When Allianz Field opened in spring 2019 as home to the Minnesota United major league soccer team, it was quickly viewed by industry and media experts as one of the best in the country.
Among its awards, ESPN gave the 19,400-seat, $250 million stadium its 2019 Best MLS Stadium Experience Award, and the stadium was named Best New Venue by SportsTravel. It was also nominated for Stadium of the Year by the Sports Business Journal.
The momentum halted when the pandemic shutdown hit in March 2020, and stadium and team officials had to regroup. The reality: They had to fulfill sponsorship deals with an empty stadium.
"Nobody realized how COVID was going to impact every team," said Chris Wright, chief executive of Minnesota United. "We didn't realize at the time we would have zero fans in our new stadium."
Now that a full audience is back, Minnesota United is competing with the luster of a new stadium and in a marketing world that changed in the year of the pandemic.
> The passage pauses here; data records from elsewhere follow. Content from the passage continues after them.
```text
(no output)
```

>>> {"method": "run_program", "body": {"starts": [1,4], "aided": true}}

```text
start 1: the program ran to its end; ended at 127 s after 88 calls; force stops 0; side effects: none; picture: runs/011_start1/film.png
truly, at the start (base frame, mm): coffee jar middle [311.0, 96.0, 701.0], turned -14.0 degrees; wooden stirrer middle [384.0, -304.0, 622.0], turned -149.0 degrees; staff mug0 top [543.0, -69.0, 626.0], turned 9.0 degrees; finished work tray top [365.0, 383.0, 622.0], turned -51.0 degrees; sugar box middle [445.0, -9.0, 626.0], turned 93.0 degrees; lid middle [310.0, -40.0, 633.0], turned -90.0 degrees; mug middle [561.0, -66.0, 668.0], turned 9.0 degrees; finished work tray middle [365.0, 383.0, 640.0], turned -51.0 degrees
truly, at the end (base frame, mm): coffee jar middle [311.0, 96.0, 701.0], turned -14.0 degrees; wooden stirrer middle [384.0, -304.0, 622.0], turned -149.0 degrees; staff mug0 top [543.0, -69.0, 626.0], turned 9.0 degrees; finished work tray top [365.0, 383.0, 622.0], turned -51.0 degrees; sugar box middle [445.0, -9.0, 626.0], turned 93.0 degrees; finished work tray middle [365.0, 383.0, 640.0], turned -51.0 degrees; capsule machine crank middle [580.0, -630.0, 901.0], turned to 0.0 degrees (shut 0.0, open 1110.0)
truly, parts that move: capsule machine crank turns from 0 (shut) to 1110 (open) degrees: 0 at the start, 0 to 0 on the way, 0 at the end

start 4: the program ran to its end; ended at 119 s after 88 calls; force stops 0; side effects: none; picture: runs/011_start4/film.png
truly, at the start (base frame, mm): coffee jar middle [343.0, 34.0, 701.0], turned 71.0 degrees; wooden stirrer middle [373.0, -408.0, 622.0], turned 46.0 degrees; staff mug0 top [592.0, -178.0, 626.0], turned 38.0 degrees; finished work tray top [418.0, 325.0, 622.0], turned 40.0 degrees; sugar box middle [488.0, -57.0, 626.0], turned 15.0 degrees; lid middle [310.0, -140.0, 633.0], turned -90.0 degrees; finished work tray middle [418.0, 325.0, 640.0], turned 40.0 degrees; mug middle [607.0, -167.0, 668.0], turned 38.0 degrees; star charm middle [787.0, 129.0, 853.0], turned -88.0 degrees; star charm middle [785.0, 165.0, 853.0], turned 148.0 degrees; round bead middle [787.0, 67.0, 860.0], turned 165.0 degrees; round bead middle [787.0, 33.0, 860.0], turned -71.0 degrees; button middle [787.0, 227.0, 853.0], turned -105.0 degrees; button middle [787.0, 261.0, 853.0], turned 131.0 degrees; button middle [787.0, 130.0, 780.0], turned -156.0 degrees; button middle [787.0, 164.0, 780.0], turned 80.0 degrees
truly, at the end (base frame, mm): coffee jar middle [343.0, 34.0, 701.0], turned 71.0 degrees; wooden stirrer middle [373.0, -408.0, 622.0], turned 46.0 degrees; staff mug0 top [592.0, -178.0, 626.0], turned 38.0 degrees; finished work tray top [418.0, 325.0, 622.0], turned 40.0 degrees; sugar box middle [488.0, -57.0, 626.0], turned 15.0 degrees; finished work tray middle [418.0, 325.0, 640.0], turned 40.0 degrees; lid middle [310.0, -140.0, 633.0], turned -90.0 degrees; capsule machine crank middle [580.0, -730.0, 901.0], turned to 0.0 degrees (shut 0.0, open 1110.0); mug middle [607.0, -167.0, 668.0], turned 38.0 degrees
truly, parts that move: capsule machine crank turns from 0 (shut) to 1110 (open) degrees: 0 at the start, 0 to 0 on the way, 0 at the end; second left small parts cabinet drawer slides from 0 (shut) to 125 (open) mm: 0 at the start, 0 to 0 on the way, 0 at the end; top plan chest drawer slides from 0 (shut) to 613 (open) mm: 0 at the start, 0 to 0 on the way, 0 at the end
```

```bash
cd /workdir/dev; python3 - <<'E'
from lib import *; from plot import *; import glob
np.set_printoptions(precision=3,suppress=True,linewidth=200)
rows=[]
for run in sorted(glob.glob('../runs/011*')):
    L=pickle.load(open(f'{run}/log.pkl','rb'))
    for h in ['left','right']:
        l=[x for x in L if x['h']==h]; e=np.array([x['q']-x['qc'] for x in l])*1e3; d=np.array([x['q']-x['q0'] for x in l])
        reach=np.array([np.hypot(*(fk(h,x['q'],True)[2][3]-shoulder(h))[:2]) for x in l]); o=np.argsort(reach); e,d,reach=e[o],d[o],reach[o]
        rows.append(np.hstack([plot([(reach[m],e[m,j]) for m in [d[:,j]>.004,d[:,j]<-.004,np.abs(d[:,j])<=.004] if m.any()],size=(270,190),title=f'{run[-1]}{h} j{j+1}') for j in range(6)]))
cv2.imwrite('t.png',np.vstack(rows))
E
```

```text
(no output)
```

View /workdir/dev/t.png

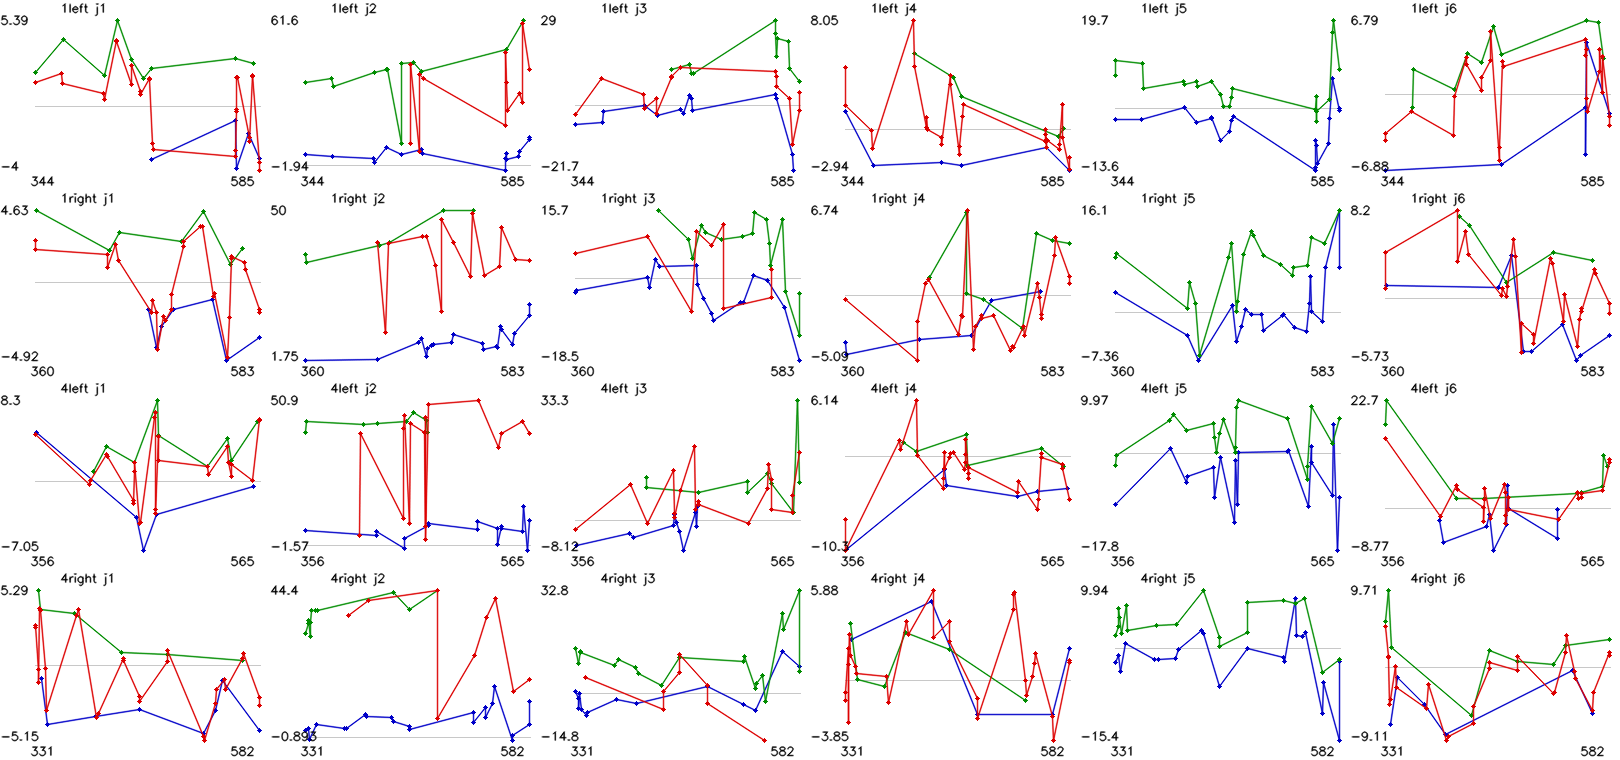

Many professional teams, including Minnesota's other pro sports franchises, had hard discussions with sponsors during the year without fans and had to come up with creative solutions — some of which will change sports marketing for the future.
The Loons, Minnesota United's nickname, had a total attendance of 335,291 fans at Allianz Field in 2019, equating to an average of being over capacity for each home game. The new stadium helped Minnesota United grow its corporate partnership base to 74 companies, Wright said.
"Many conversations we began to have at the end of 2019 going into 2020, they progressed, but obviously everybody in the advertising and sponsorship world was somewhat nervous about the deliverables that you have as a franchise given the COVID-19 situation that we're all working through," Wright said. " It was very, very difficult."